Technology as an enabler
Unlike other commodities such as coffee, already understood and widely consumed as a specialty product in the Global North, the cocoa industry still lacks standards and definitions. The cocoa fruit is still mostly consumed as chocolate as we know it, where it is hidden by different types of ingredients – sugar, milk, hydrogenated fat and preservatives to name a few. But, like coffee, specialty cocoa also starts at the farm level, where producers work on defect-free fruit with the intention of receiving a Premium payment above the bulk commodity market price. Its result, a product acclaimed for its nutritional value and its fine flavours and aromas, is still restricted to niche initiatives aimed at special products, chefs and specialised sectors of the industry.
Full traceability and respect for farmers and nature, thus, are inseparable from specialty cocoa. That’s why most farmers and first buyers in Sierra Leone are already working with some level of transparency, as organic and fair trade certifications are already in place. “Local buyers embraced the idea of this pilot with optimism because they truly see an extra value being added to their products by Trace. It takes them beyond certifications requirements and can do more for their product’s image and their competitiveness in the world market”, says Andrew. This innovation can allow different stakeholders, including consumers, to dive into the quality aspect and, thus, demand it.

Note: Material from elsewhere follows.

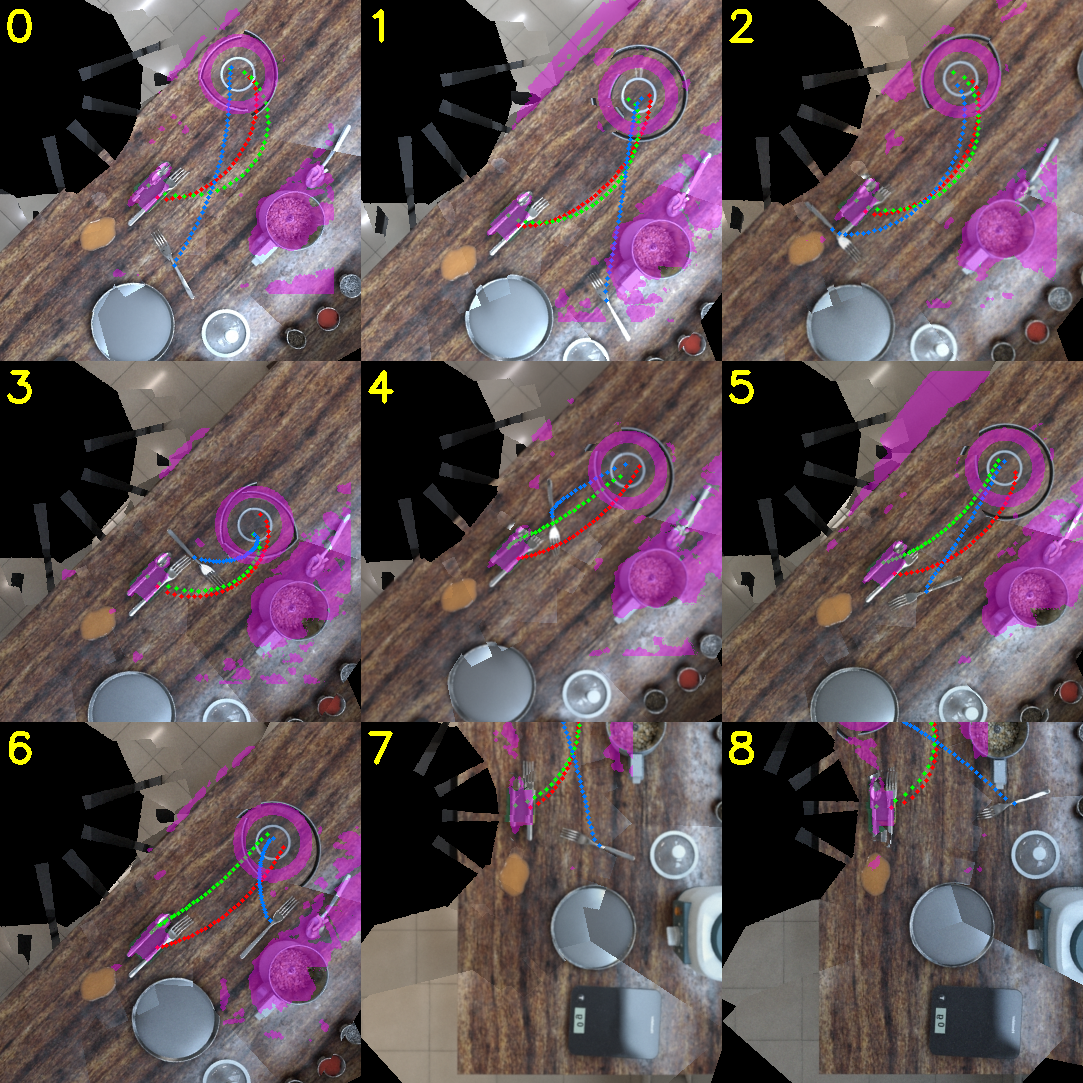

Traceability and transparency are already on the minds of all the players, but now farmers can see it at their level by being able to check payments and if first buyers are correcting mistakes committed either by their commission agencies or people that source from them
Besides the consumer level, this first traceable batch of cocoa also plays an important role to farmers. Ibrahim Sanoh, from Randlyn Holdings Ltd., explains that farmers are demotivated, since the credit for their work often goes to first buyers or companies. “These producers now can be part of a storyline, strengthen their capacities with more input, and hopefully in the end, profit from the data they are sharing with the Trace pilot”, he celebrates. “If we don’t work on these crucial issues, there won’t be a market for the next generation of farmers to even want to work on”.
Next step? Bringing more farmers and buyers in this intervention that amplifies the voices of smallholders, increasing their bargaining power in the chain and fostering a fairer distribution of value. In other words, support models where profitability and sustainability go hand in hand, and the transition does not come at the expense of farmers.